Fin avril 2009, par chance et surtout en ayant réussi à booster "clochette" hors du lit, nous avons profité d'une visite au Kinepolis de Bruxelles pour visionner le film qui était toujours à l'affiche et cela presque un mois après sa sortie.
Deux séances en soirée, une salle avec un public dont certains avaient des signes presques ostentatoires de "reconnaissance" et clochette a été surprise de voir passer devant elle, une créature filiforme portant cuissardes et résilles.

Je dois dire que le film vu en version originale nous a fortement intéressé, par les images, par l'histoire et aussi par le questionnement qu'il en découlait.

Effectivement le jeu de certains acteurs étaient un peu forcé et les "moustaches" et autres "postiches" de piètre qualité (affubler un gamin de vingt ans d'une moustache à la "pandore" , d'un costume deux fois trop grand et encore amidonné, pour le rendre "redoutable", c'était pas une bonne idée...).

Mais la démarche et les caractères des personnages, le cadre de l'histoire, le fait qu'au final le fameux juge ne pratiquait que par "amour" et par "passion" vis-à-vis de son épouse a apporté un éclairage nouveau et différent sur cette "triste" affaire.

"Triste" surtout à cause de la réaction des autorités judiciaires belge, du "droit à la vie privée" et du fait que beaucoup se targuent d'une morale psycho-rigide pour mieux s'immiscer dans nos vies et nos modes de pensées.

Oui, ce film a quelques images qui sont fortes, mais aussi des images tendres...
Oui, ce film peut être une caricature du milieu "sm" (je ne m'explique pas pourquoi le seul "blaireau" de Maître est un ... francophone, dans le texte... cochette me dit que je fais mon "parano") mais aussi par l'apport de gens compétents, une vision plus humaniste et réaliste de ce qu'il est...

 

A noter que lors de la première du film, une séance de « shibari » fut organisé lors de la soirée de gala, séance organisée par les « conseillers » techniques du film, l’équipe de « beshibari », équipe qui avait presté lors de la fetish-night du 28 février à Bruxelles, comme quoi notre monde est petit…

 

www.beshibari.com

 

 

 

 





De la juridiction sur le droit et la pratique du « sadomasochisme » comme acte de torture et de barbarie :

 

http://www.imbroglio.be/site/spip.php?article80

 

Il existe ici et là des articles se rapportant à cette affaire sur des blogs divers de pratiquants « sm » mais en général ces articles sont des copier-coller (commentaires en plus…) d’un article publié sur wikipédia, article dont je n’ai pas trouvé la trace…

 


Mar 31 mar 2009 3 commentaires
Bonjour,
je suis le scénariste/réalisateur.
Merci de votre commentaire.
Juste une petite note - je trouve ça très drôle d'ailleurs... - le bourreau francophone est un fait qui vient de la réalité.
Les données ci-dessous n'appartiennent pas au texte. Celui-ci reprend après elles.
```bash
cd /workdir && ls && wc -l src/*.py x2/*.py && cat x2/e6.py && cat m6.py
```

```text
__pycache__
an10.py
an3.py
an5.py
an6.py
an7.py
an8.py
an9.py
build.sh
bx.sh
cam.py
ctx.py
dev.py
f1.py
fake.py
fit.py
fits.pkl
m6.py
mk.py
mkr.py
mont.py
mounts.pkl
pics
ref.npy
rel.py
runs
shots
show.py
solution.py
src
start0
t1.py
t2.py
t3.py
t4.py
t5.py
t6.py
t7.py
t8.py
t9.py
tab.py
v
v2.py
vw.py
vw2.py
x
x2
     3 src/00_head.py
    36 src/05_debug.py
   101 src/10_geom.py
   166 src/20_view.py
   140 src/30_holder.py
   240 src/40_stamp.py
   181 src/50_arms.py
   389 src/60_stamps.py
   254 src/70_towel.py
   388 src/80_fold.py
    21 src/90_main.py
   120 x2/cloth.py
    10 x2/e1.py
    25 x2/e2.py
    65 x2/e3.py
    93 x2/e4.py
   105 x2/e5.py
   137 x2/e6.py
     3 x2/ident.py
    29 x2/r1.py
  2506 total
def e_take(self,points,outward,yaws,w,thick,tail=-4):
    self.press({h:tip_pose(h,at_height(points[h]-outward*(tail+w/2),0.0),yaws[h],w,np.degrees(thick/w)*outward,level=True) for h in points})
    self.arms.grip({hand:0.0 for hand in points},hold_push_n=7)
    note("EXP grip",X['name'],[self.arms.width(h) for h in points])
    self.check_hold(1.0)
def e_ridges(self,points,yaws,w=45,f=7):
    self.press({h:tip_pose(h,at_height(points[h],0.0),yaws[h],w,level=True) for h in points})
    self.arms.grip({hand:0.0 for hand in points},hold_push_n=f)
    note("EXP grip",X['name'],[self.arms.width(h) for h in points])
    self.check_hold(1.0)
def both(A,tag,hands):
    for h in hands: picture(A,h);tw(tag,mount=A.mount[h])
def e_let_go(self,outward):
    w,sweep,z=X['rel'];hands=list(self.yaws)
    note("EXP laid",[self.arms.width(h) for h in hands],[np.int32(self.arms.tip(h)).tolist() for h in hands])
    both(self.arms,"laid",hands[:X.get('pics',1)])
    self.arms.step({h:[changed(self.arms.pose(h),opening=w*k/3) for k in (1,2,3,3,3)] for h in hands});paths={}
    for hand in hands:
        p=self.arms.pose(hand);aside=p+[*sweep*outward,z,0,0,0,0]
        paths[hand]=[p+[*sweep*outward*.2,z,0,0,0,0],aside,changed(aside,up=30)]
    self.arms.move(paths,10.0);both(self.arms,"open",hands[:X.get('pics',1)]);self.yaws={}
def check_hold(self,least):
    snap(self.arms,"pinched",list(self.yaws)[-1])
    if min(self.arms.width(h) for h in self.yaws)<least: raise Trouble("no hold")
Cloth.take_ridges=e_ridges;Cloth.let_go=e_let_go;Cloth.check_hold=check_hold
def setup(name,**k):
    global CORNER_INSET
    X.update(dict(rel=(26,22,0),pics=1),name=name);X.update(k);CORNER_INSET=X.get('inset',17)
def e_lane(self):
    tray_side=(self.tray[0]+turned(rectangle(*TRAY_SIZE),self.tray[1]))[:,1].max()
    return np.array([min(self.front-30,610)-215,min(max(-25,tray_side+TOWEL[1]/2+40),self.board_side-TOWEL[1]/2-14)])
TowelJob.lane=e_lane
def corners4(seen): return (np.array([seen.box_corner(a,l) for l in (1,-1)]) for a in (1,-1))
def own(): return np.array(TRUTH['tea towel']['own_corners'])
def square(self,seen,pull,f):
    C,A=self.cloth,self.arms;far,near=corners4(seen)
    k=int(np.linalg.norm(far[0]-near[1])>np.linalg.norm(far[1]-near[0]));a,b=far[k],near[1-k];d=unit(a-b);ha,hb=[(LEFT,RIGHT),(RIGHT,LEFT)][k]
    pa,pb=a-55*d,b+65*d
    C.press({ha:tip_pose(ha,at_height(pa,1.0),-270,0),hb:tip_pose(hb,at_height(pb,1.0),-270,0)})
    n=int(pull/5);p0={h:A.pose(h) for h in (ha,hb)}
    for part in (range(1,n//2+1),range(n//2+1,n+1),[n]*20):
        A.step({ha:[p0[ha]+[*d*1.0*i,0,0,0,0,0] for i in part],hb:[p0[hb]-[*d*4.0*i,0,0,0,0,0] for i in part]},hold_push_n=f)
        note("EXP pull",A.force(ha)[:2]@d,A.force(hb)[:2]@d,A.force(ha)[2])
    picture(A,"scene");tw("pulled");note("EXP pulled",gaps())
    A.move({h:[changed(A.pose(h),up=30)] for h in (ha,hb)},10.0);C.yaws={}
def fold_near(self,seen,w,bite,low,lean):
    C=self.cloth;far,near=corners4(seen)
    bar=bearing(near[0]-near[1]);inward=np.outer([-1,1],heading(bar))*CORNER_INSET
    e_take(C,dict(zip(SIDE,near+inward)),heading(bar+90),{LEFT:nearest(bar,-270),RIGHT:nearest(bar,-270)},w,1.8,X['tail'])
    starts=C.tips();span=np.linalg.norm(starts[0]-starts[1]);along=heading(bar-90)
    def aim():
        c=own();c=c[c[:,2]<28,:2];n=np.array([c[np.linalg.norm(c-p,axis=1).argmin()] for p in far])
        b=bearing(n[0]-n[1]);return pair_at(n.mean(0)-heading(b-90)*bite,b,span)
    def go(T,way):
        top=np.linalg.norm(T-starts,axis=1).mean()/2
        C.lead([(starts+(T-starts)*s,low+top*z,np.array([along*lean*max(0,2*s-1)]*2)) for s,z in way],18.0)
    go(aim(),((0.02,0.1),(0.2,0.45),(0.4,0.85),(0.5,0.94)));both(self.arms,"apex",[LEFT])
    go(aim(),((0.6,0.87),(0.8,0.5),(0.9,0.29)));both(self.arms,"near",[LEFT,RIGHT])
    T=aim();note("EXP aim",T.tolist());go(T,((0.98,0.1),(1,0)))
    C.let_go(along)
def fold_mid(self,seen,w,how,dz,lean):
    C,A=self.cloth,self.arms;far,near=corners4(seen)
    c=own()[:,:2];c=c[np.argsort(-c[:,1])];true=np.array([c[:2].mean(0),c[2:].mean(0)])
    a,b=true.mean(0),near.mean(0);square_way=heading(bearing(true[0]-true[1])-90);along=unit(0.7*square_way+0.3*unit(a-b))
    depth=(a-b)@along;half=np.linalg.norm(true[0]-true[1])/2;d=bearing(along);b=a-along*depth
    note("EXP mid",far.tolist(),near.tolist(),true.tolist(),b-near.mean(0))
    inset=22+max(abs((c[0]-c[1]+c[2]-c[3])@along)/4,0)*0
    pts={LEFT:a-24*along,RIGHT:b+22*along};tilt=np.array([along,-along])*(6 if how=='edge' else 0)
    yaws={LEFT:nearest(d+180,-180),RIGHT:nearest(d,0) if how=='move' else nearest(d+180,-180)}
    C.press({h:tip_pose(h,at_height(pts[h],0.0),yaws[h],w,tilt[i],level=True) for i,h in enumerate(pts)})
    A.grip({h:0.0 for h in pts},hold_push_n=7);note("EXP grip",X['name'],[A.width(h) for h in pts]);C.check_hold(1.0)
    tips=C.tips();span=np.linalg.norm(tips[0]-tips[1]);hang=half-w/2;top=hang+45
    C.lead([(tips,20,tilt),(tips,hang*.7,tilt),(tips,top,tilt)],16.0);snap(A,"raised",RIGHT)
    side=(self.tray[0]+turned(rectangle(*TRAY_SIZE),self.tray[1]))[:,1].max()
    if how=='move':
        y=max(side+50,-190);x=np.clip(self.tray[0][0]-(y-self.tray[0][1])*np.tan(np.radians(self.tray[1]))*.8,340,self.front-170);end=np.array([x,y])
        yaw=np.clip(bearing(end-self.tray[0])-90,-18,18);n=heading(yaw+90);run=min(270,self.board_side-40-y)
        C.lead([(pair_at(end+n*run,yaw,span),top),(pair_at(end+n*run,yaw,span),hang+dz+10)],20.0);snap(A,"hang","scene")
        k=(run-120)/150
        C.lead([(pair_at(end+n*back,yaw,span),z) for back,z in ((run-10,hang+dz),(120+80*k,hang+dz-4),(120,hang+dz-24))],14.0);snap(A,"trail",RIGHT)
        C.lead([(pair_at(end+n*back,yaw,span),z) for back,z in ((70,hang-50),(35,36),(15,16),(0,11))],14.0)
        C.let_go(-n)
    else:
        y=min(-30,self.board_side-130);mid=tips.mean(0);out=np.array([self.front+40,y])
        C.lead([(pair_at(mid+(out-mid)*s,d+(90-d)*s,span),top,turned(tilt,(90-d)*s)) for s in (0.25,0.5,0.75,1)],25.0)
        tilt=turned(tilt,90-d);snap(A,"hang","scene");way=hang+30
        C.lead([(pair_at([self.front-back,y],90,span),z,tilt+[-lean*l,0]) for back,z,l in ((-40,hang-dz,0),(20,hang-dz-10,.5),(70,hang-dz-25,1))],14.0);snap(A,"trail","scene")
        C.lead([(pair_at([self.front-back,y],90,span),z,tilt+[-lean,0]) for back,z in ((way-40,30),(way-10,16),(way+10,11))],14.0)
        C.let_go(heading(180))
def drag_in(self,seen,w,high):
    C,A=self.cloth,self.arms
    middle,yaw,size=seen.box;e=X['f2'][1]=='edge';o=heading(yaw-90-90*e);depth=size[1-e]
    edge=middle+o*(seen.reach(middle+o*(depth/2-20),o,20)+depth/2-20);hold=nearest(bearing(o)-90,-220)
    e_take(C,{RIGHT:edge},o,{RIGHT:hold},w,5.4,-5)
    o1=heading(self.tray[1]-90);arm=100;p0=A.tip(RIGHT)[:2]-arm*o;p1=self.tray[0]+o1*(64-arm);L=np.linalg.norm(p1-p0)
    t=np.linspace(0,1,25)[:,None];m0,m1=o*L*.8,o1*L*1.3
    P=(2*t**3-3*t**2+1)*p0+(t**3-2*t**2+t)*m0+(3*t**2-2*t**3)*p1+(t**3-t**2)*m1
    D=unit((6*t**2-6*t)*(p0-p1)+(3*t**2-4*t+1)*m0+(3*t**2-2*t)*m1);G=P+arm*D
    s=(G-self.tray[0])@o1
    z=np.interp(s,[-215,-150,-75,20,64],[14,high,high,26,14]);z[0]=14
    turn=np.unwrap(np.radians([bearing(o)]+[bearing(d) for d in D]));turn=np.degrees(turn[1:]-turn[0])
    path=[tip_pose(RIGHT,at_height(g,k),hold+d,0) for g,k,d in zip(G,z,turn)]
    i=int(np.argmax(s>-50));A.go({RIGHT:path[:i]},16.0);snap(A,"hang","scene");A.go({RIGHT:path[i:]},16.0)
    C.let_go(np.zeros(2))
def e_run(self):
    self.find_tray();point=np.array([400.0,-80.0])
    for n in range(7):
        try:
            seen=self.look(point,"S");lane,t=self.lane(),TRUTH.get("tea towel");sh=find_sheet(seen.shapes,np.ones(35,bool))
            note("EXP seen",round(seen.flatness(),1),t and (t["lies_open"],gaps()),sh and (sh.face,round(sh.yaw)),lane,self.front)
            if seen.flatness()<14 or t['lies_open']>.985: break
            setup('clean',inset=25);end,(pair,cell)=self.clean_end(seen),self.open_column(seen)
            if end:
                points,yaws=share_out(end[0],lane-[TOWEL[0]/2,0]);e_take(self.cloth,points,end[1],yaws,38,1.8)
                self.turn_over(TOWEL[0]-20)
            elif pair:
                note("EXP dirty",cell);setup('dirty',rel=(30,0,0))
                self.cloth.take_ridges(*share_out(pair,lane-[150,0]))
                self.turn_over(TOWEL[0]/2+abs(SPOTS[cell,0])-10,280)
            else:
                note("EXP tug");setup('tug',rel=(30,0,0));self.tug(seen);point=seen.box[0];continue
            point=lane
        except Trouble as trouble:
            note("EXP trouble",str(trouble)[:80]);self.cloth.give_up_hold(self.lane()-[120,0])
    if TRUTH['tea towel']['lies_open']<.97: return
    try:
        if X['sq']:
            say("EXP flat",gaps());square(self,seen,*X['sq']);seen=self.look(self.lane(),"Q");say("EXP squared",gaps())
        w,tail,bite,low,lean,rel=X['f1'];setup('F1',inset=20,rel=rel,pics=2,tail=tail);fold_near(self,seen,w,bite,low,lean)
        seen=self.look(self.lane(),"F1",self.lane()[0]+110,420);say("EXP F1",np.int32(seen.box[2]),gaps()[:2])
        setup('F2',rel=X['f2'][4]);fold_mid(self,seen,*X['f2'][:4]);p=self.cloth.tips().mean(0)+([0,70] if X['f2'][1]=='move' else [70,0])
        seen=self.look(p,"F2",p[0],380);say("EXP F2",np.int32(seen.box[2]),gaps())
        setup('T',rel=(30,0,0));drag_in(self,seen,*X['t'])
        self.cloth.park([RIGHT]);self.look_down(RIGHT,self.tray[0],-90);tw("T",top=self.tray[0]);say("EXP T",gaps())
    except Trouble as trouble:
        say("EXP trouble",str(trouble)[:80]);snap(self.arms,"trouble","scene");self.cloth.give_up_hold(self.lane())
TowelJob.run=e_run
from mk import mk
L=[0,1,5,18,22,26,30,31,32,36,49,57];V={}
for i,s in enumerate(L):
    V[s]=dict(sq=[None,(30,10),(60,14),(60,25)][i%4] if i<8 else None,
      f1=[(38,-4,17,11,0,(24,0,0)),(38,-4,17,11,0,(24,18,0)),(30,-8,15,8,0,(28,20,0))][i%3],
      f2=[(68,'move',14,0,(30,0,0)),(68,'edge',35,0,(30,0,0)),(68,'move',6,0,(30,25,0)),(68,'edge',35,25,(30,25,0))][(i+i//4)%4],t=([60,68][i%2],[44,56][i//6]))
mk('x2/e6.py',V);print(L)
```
La femme du juge a eu des coups dans son visage d'un client. Par hasard c'était un francophone... j'ai repris ça dans le film, c'est tout.
Je suis Bruxellois et le fait que le film ne joue plus à Bxl, c'est qu'il y a des raisons logistiques (comédien principale qui jouait à Amsterdam le soir).
Donc, malheureusement, ce petit rôle est la seule chose qui reste de mon esprit Belge. Dommage...
bien à vous
erik lamens
Erik Lamens - le 03/06/2009 à 01h45
... le film ne se déroule pas plus à Bxl (et en Français)... je voulais dire
Erik+Lamens - le 03/06/2009 à 01h46
Merci de votre commentaire sur ce sujet qui me tient à coeur.

Concernant la présence d'un Maître francophone et de son attitude assez caricaturale, il faut effectivement croire que cela est une "anecdote" tirée de l'histoire originale, donc relativement crédible.
Il est assez reconnu que d'un côté et de l'autre de la frontière linguistique, les échanges et contacts sont relativements nombreux.

-Concernant Bruxelles, mon regret est que le film très intéressant n'a pas été distribué en région francophone.
La seule possibilité pour nous a donc été de faire le voyage jusqque Bruxelles pour le voir en vo sous-titré en français (ce qui d'un autre côté ne m'a posé aucun problèmes).

J'espère simplement que lors de la sortie du film en DVD, il sera mieux distribué que via le réseau du distributeur "officiel".